Success in Advertising

Yesterday I was long winded. Today I will be brief because I have shit to do.

Well, brief-er.

More brief.

Already it’s not looking good for brevity.

Anyway, I skipped WTF Wednesday because I simply forgot. So I guess this is sort of a WTF Friday? I didn’t make it to the thrift store this week. The images from previous trips just aren’t speaking to me yet, so I’m going to talk about some images that I used to use as teaching tools about successfully conveying a message in advertising. I guess I could have just used the word rhetoric but this brevity thing…. I’m not so good at it.

I used to teach a class on rhetoric and composition and I’d use these images, not so much because they are excellent examples of successful advertising. It’s basically because I thought they were funny and I wanted to share them with friends. Since I had no friends, I would squeeze them into lesson plans so I could laugh with a group of people and feel like I was part of the 18 year old cool kids. I was their leader. I was the head cool kid just for a moment.

Come be a cool kid with me and look at this shit I brought….

I'm sure they're much better at sewing. I mean, how could they NOT be?

I’m sure they’re much better at sewing. I mean, how could they NOT be?

So I’m not going to speculate on who this person is. Okay, maybe a little speculating…. So I would like to believe these are English-as-second-language people. I refuse to believe that any native speaker would mutilate words like this. It’s possible though. Notice that only the Es are in cursive? And, yes, that is the way I’m pluralizing the letter E. Maybe it’d be easier to just make a list?

– Scribbled hastily on side of van in Pig’s Blood Red lipstick

– The letters A, R and T are capitalized with no apparent reason behind it.

– E and i are not capitalized. (Is there a Da Vinci Code type message here? Do they know where Jesus’s hemmed dress slacks are hidden?)

– Why, oh why, did they break up the word alteration? Why didn’t they just start writing 3 inches over? Why didn’t they wipe the lipstick off and try it again? If they wrote it in permanent marker… why in the fuck did they write it in permanent marker? On the side of their vehicle?? I’m seriously leaning Da Vinci on this. Are the Alterati an even more secret sect of the Illuminati? More secret because they’re not rich and they drive poorly tired mini vans? And because they sew stuff instead of do mean things to Taylor Swift at award ceremonies?

– And for the love of God why is there a comma after the phone number?? Every time I look at this I think that the phone number is someplace in Ontario. Why, yes! I DO live in 592-4783, Ontario! (Yeah, that one didn’t bring any laughs in the classroom either…)

And, just for your information, my students and I called the number once. It was out of service. The Alterati again have disappeared into the dark, hidden sweatshops of the world….

God, now I feel guilty!

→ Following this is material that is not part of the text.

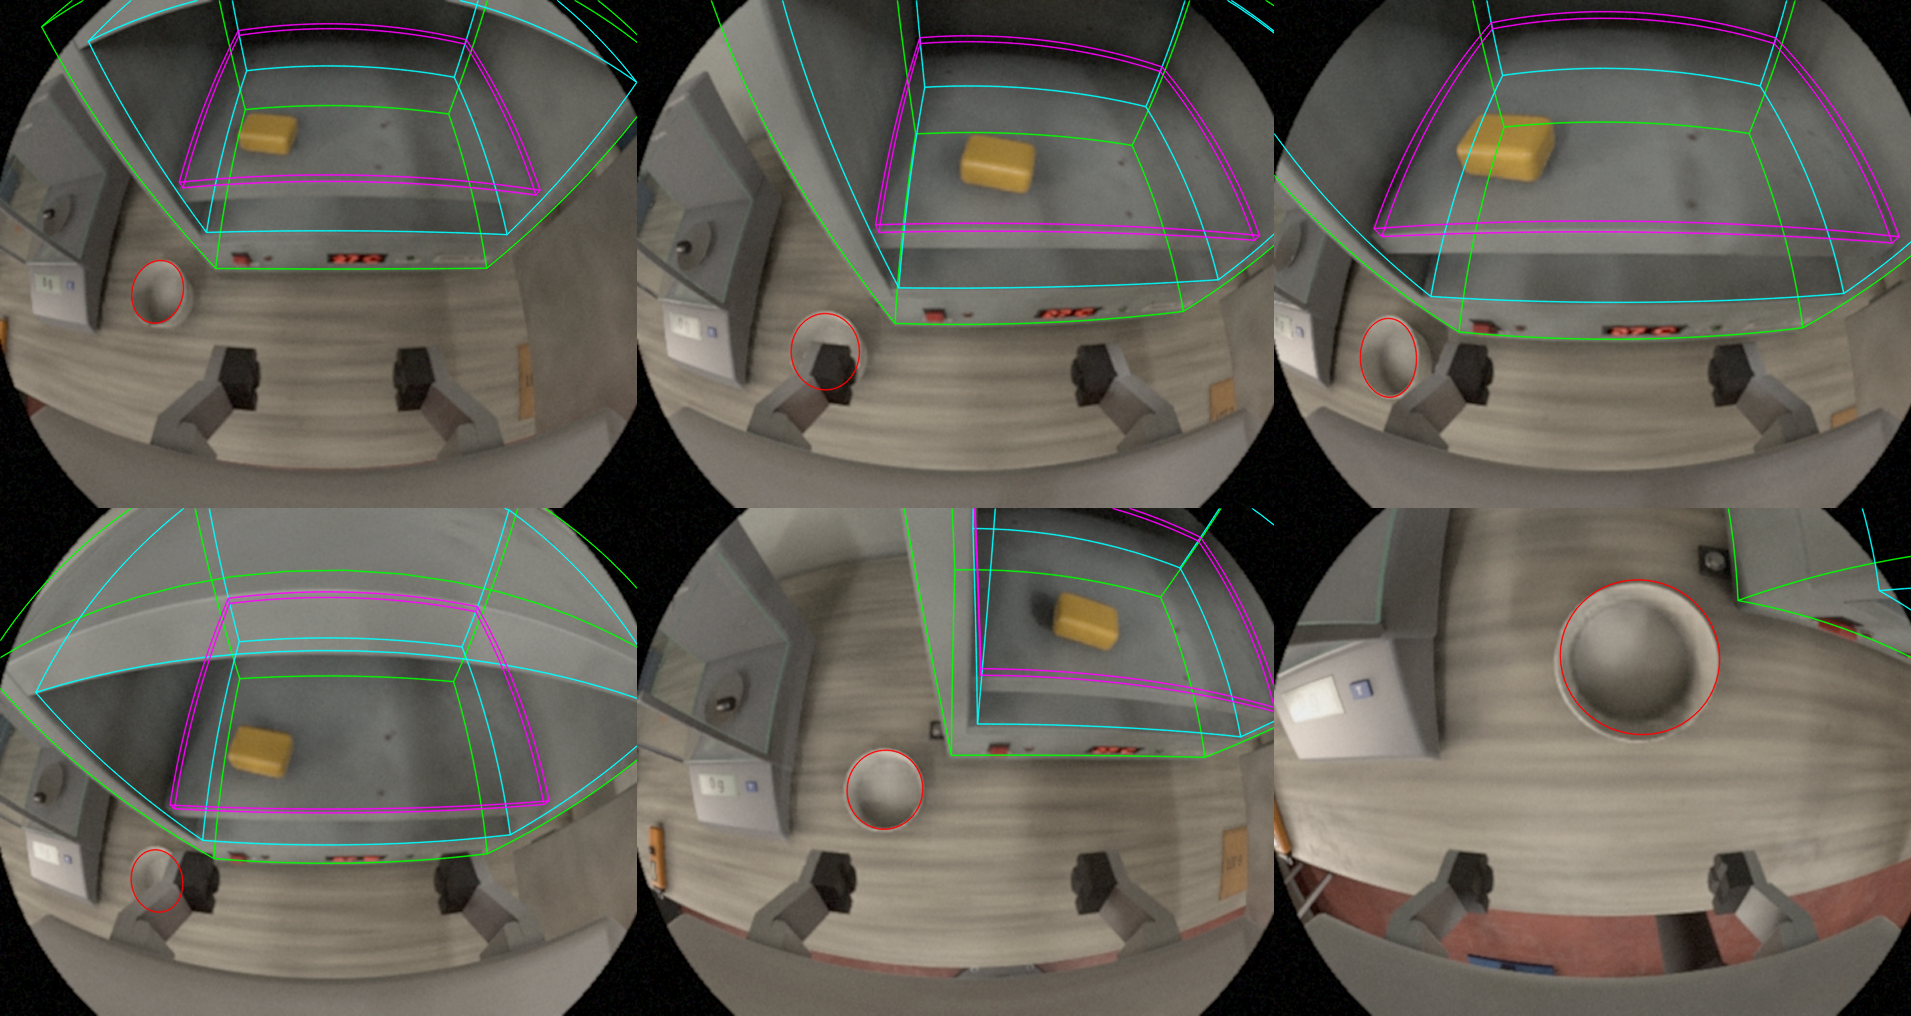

What if this was a cry for help? What if they are trapped somewhere, being forced to sew red carpet dresses for Hollywood’s elite Illuminati?

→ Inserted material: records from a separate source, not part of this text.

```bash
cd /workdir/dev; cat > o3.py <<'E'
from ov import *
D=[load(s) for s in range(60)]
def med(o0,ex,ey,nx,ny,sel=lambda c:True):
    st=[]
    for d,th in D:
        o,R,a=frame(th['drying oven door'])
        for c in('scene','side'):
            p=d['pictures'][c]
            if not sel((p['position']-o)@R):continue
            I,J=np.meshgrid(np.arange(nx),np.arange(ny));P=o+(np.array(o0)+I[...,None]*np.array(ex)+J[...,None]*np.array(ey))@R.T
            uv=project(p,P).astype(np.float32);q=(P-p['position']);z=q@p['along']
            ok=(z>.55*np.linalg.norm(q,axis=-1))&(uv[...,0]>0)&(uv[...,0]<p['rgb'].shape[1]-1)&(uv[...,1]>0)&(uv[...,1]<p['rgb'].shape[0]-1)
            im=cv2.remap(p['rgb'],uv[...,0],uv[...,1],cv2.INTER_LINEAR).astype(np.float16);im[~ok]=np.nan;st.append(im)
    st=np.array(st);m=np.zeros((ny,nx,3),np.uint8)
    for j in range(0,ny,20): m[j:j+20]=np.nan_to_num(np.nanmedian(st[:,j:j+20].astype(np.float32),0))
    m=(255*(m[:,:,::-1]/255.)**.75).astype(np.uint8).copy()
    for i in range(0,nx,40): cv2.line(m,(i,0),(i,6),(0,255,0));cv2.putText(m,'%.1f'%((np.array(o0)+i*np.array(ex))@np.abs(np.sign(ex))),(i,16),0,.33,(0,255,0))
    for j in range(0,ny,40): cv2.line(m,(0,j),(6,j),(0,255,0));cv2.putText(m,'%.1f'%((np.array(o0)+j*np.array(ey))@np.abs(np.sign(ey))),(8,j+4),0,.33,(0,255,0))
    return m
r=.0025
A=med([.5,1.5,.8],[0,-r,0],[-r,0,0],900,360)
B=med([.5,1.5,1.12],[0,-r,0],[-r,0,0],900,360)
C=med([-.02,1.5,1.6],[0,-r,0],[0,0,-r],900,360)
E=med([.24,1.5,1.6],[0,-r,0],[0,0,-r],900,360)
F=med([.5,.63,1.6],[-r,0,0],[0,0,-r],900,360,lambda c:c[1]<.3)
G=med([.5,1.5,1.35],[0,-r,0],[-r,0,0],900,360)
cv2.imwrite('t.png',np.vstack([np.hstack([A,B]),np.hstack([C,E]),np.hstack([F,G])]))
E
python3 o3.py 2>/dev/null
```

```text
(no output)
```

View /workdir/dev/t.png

Or maybe they just got arrested. I took the photo in front of a flea market that the cops shut down because they were selling millions of dollars of knockoff designer purses.

I will always wonder, though— who ARE the Alterati?

So I’ve already broken my promise about brevity. I’m just going to say a few words on this next one because I don’t want to give anyone the impression I actually am trying to speak politically on the topic being advertised here…


I took this photo on my way home from work one day.

Read the sign. Just the words.

I know it is an anti-abortion ad.

I also know it’s unsuccessful but still successful. Either way you read it, it’s correct.

Abortion does stop a beating heart.

Abortion also, technically, could stop a beating.

It’s all in the perspective, I guess.